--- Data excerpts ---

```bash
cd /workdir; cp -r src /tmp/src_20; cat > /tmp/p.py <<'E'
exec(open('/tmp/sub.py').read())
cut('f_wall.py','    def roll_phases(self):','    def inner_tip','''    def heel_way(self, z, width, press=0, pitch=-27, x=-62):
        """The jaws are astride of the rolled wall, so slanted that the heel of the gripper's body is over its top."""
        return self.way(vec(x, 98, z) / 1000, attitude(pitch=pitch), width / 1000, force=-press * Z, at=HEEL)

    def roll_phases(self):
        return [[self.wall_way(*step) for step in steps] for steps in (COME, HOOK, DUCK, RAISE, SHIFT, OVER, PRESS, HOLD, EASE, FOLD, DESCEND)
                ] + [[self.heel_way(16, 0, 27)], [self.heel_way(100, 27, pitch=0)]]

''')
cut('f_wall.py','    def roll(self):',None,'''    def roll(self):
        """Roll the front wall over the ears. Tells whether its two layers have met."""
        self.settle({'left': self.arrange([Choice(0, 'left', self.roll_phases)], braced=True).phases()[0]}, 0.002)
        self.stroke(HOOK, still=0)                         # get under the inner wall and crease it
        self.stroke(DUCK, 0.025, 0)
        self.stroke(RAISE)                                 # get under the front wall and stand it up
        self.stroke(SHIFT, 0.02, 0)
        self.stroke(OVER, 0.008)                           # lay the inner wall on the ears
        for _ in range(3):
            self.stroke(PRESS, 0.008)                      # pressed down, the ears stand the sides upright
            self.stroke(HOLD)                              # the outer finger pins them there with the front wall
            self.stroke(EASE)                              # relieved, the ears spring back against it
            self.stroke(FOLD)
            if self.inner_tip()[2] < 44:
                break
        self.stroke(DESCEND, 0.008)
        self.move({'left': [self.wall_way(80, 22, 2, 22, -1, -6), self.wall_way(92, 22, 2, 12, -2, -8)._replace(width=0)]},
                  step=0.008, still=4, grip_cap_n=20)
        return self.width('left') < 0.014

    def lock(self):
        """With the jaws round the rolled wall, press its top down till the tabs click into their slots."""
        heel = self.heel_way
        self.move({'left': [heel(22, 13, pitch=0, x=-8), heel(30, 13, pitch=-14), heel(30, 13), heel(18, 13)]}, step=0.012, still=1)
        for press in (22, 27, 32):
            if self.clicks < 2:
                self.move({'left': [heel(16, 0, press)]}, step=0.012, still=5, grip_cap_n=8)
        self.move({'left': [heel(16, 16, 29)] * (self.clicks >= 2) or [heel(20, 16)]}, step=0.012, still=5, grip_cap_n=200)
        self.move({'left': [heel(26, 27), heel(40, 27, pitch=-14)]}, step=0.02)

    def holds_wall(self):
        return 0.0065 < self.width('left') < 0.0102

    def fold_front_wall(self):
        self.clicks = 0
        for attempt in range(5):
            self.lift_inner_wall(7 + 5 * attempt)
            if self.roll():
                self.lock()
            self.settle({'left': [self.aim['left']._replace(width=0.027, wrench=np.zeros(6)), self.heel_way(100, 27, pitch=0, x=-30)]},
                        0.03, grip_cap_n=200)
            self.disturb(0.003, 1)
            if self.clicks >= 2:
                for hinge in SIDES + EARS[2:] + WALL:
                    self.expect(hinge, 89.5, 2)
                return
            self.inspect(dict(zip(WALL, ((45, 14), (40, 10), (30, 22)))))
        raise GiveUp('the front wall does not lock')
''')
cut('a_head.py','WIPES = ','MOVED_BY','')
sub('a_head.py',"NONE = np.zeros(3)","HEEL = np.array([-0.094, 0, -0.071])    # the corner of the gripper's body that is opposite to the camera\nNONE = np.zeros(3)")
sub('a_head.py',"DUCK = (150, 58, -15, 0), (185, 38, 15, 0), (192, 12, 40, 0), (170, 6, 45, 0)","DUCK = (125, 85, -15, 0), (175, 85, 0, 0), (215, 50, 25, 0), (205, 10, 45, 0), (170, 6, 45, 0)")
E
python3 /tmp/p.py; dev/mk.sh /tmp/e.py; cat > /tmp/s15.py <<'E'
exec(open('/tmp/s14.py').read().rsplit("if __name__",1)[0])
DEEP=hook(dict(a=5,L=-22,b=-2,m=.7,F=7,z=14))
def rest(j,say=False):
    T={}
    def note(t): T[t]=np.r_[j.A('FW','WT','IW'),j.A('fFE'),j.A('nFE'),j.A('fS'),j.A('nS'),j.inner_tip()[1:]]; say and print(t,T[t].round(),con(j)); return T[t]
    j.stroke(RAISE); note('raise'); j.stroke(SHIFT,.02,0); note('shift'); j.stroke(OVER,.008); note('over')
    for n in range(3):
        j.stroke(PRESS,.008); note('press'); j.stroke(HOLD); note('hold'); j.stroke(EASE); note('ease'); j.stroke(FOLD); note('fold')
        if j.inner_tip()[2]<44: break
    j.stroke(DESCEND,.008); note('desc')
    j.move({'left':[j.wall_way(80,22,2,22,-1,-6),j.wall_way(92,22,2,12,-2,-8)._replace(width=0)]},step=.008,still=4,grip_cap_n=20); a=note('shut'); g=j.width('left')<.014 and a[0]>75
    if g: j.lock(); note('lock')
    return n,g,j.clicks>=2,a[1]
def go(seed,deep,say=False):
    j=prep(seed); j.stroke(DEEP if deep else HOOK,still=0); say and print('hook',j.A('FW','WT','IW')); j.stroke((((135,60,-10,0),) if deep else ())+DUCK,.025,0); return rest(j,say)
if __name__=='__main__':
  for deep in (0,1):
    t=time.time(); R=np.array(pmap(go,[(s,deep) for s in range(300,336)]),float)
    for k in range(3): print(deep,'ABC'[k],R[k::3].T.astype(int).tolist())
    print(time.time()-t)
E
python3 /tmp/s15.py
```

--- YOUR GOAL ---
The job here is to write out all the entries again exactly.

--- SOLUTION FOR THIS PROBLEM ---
```bash
cd /workdir; cp -r src /tmp/src_20; cat > /tmp/p.py <<'E'
exec(open('/tmp/sub.py').read())
cut('f_wall.py','    def roll_phases(self):','    def inner_tip','''    def heel_way(self, z, width, press=0, pitch=-27, x=-62):
        """The jaws are astride of the rolled wall, so slanted that the heel of the gripper's body is over its top."""
        return self.way(vec(x, 98, z) / 1000, attitude(pitch=pitch), width / 1000, force=-press * Z, at=HEEL)

    def roll_phases(self):
        return [[self.wall_way(*step) for step in steps] for steps in (COME, HOOK, DUCK, RAISE, SHIFT, OVER, PRESS, HOLD, EASE, FOLD, DESCEND)
                ] + [[self.heel_way(16, 0, 27)], [self.heel_way(100, 27, pitch=0)]]

''')
cut('f_wall.py','    def roll(self):',None,'''    def roll(self):
        """Roll the front wall over the ears. Tells whether its two layers have met."""
        self.settle({'left': self.arrange([Choice(0, 'left', self.roll_phases)], braced=True).phases()[0]}, 0.002)
        self.stroke(HOOK, still=0)                         # get under the inner wall and crease it
        self.stroke(DUCK, 0.025, 0)
        self.stroke(RAISE)                                 # get under the front wall and stand it up
        self.stroke(SHIFT, 0.02, 0)
        self.stroke(OVER, 0.008)                           # lay the inner wall on the ears
        for _ in range(3):
            self.stroke(PRESS, 0.008)                      # pressed down, the ears stand the sides upright
            self.stroke(HOLD)                              # the outer finger pins them there with the front wall
            self.stroke(EASE)                              # relieved, the ears spring back against it
            self.stroke(FOLD)
            if self.inner_tip()[2] < 44:
                break
        self.stroke(DESCEND, 0.008)
        self.move({'left': [self.wall_way(80, 22, 2, 22, -1, -6), self.wall_way(92, 22, 2, 12, -2, -8)._replace(width=0)]},
                  step=0.008, still=4, grip_cap_n=20)
        return self.width('left') < 0.014

    def lock(self):
        """With the jaws round the rolled wall, press its top down till the tabs click into their slots."""
        heel = self.heel_way
        self.move({'left': [heel(22, 13, pitch=0, x=-8), heel(30, 13, pitch=-14), heel(30, 13), heel(18, 13)]}, step=0.012, still=1)
        for press in (22, 27, 32):
            if self.clicks < 2:
                self.move({'left': [heel(16, 0, press)]}, step=0.012, still=5, grip_cap_n=8)
        self.move({'left': [heel(16, 16, 29)] * (self.clicks >= 2) or [heel(20, 16)]}, step=0.012, still=5, grip_cap_n=200)
        self.move({'left': [heel(26, 27), heel(40, 27, pitch=-14)]}, step=0.02)

    def holds_wall(self):
        return 0.0065 < self.width('left') < 0.0102

    def fold_front_wall(self):
        self.clicks = 0
        for attempt in range(5):
            self.lift_inner_wall(7 + 5 * attempt)
            if self.roll():
                self.lock()
            self.settle({'left': [self.aim['left']._replace(width=0.027, wrench=np.zeros(6)), self.heel_way(100, 27, pitch=0, x=-30)]},
                        0.03, grip_cap_n=200)
            self.disturb(0.003, 1)
            if self.clicks >= 2:
                for hinge in SIDES + EARS[2:] + WALL:
                    self.expect(hinge, 89.5, 2)
                return
            self.inspect(dict(zip(WALL, ((45, 14), (40, 10), (30, 22)))))
        raise GiveUp('the front wall does not lock')
''')
cut('a_head.py','WIPES = ','MOVED_BY','')
sub('a_head.py',"NONE = np.zeros(3)","HEEL = np.array([-0.094, 0, -0.071])    # the corner of the gripper's body that is opposite to the camera\nNONE = np.zeros(3)")
sub('a_head.py',"DUCK = (150, 58, -15, 0), (185, 38, 15, 0), (192, 12, 40, 0), (170, 6, 45, 0)","DUCK = (125, 85, -15, 0), (175, 85, 0, 0), (215, 50, 25, 0), (205, 10, 45, 0), (170, 6, 45, 0)")
E
python3 /tmp/p.py; dev/mk.sh /tmp/e.py; cat > /tmp/s15.py <<'E'
exec(open('/tmp/s14.py').read().rsplit("if __name__",1)[0])
DEEP=hook(dict(a=5,L=-22,b=-2,m=.7,F=7,z=14))
def rest(j,say=False):
    T={}
    def note(t): T[t]=np.r_[j.A('FW','WT','IW'),j.A('fFE'),j.A('nFE'),j.A('fS'),j.A('nS'),j.inner_tip()[1:]]; say and print(t,T[t].round(),con(j)); return T[t]
    j.stroke(RAISE); note('raise'); j.stroke(SHIFT,.02,0); note('shift'); j.stroke(OVER,.008); note('over')
    for n in range(3):
        j.stroke(PRESS,.008); note('press'); j.stroke(HOLD); note('hold'); j.stroke(EASE); note('ease'); j.stroke(FOLD); note('fold')
        if j.inner_tip()[2]<44: break
    j.stroke(DESCEND,.008); note('desc')
    j.move({'left':[j.wall_way(80,22,2,22,-1,-6),j.wall_way(92,22,2,12,-2,-8)._replace(width=0)]},step=.008,still=4,grip_cap_n=20); a=note('shut'); g=j.width('left')<.014 and a[0]>75
    if g: j.lock(); note('lock')
    return n,g,j.clicks>=2,a[1]
def go(seed,deep,say=False):
    j=prep(seed); j.stroke(DEEP if deep else HOOK,still=0); say and print('hook',j.A('FW','WT','IW')); j.stroke((((135,60,-10,0),) if deep else ())+DUCK,.025,0); return rest(j,say)
if __name__=='__main__':
  for deep in (0,1):
    t=time.time(); R=np.array(pmap(go,[(s,deep) for s in range(300,336)]),float)
    for k in range(3): print(deep,'ABC'[k],R[k::3].T.astype(int).tolist())
    print(time.time()-t)
E
python3 /tmp/s15.py
```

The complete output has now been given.